A continuación, la Declaración incide en algunos ataques especialmente preocupantes contra la dignidad humana. Son los siguientes:

- La pobreza. Se señala la creciente desigualdad, y especialmente las situaciones que impiden la posibilidad de trabajar, así como la obsesión por reducir los costes laborales, señalados entre los efectos negativos del “Imperio del dinero”. La dignidad de los más pobres es doblemente negada, tanto por la carencia de recursos como por la indiferencia con que son tratados.

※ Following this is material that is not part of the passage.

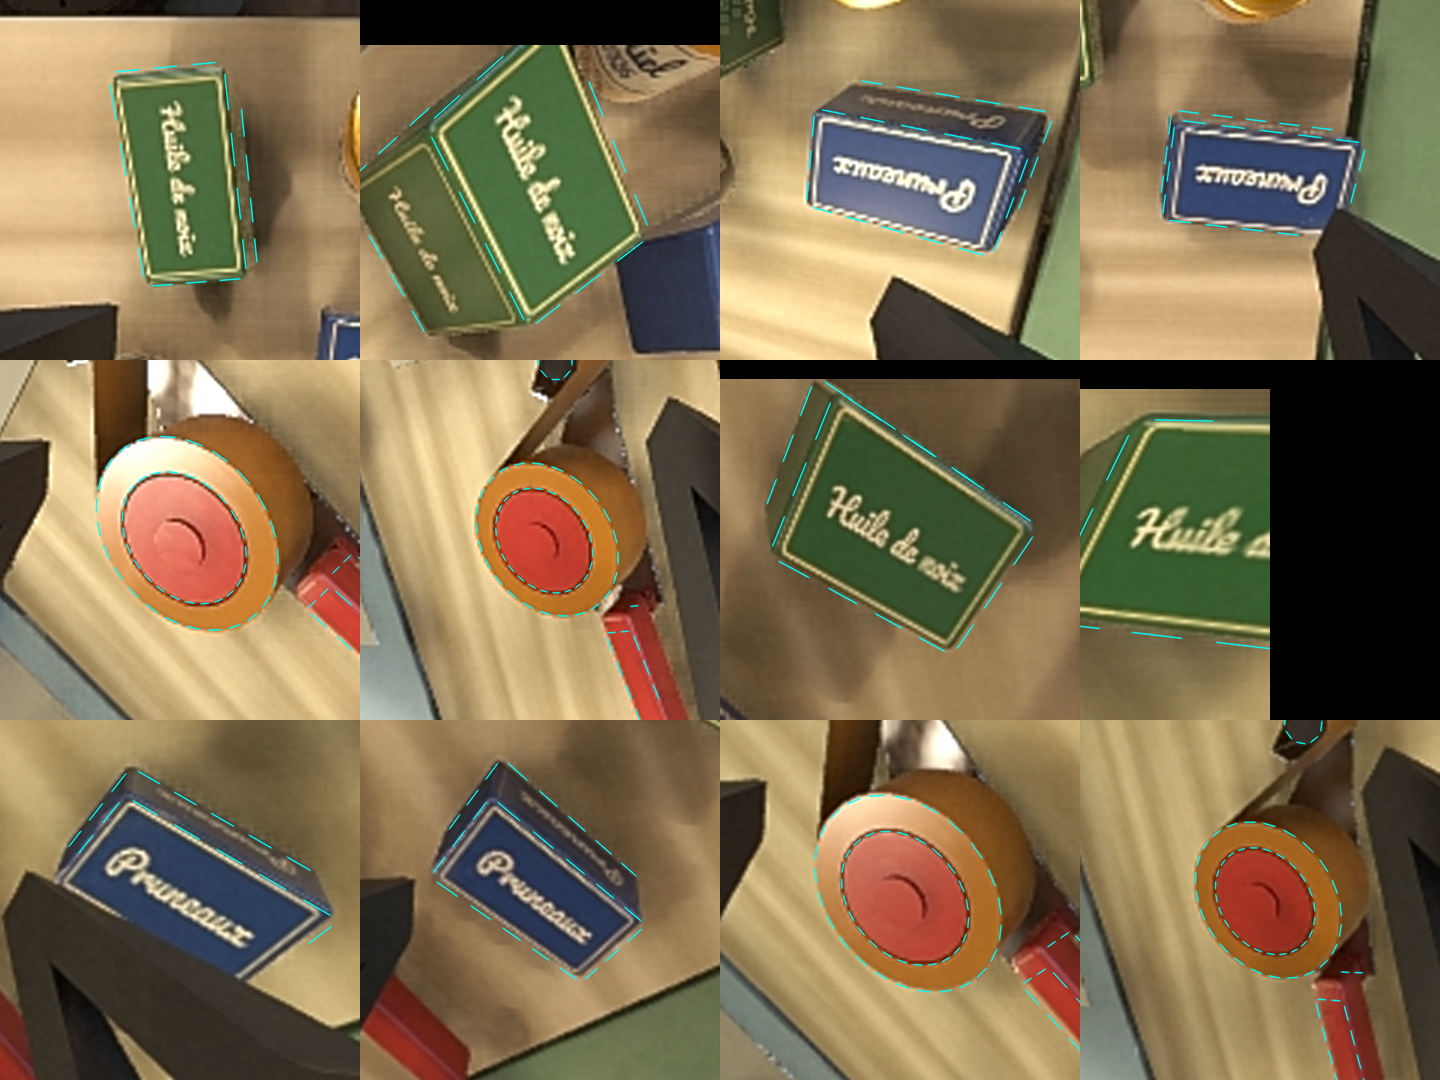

- La guerra. Se recuerdan todas sus lacras y se manifiesta que, viendo el panorama real, es difícil sostener los principios que pueden justificar la guerra, pues sus efectos son tan devastadores que difícilmente puede considerarse como solución. Se denuncia especialmente la normalización de la muerte de civiles inocentes, y se repite: “¡nunca más la guerra!”

- El trabajo de los emigrantes. Su acogida es necesaria para testimoniar la inherente dignidad de todo ser humano.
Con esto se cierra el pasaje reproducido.